Improved ChatGPT integration with EmailEngine

Improved ChatGPT integration with EmailEngine

EmailEngine, a serious tool from the get-go, had an unexpected twist. As a playful experiment, I integrated it with ChatGPT AI. Surprisingly, over time, this integration turned out to be more than just a joke; it became a valuable feature.

Once the ChatGPT integration is activated in EmailEngine, it processes every new email that lands in the INBOX folder of a monitored email account. The result? A wealth of processed information about each email is added to your "new email" webhooks.

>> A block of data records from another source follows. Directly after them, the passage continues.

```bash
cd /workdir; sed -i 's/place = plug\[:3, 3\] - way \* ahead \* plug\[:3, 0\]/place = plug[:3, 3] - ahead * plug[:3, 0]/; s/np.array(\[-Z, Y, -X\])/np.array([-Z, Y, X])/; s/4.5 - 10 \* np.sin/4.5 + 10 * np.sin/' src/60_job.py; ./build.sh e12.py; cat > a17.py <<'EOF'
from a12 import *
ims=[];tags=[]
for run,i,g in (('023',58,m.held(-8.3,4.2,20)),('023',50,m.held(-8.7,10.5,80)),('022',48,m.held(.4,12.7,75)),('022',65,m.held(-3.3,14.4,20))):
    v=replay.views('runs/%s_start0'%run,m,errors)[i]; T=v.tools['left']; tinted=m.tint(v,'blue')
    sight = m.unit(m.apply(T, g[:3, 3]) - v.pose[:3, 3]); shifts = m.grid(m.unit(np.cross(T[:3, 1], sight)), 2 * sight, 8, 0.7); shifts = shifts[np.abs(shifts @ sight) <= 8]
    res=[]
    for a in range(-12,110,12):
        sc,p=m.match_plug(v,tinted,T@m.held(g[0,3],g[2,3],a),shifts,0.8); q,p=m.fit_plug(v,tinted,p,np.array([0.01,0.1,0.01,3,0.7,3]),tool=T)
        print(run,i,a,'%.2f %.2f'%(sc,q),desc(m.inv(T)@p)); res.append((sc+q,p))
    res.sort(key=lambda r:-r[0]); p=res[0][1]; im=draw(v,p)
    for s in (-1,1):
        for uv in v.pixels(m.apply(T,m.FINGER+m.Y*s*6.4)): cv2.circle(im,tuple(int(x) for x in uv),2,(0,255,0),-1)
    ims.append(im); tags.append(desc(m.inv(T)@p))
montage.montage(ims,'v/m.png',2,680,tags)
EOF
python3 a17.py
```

If you've set up EmailEngine to sync with ElasticSearch, this analyzed data is also stored as part of the message details. But remember, moving an email from your Inbox to another folder will cause ElasticSearch to lose all the custom metadata for that email, including the analyzed data.

EmailEngine is compatible with both GPT3 and GPT4 models. If you're aiming for precision and top-tier results, GPT4 is your best bet. It has a larger context window, so it can handle longer emails. However, it's slower and more expensive than GPT3. So, if you just need a summary, GPT3 should suffice. For more advanced features, you might need to opt for GPT4.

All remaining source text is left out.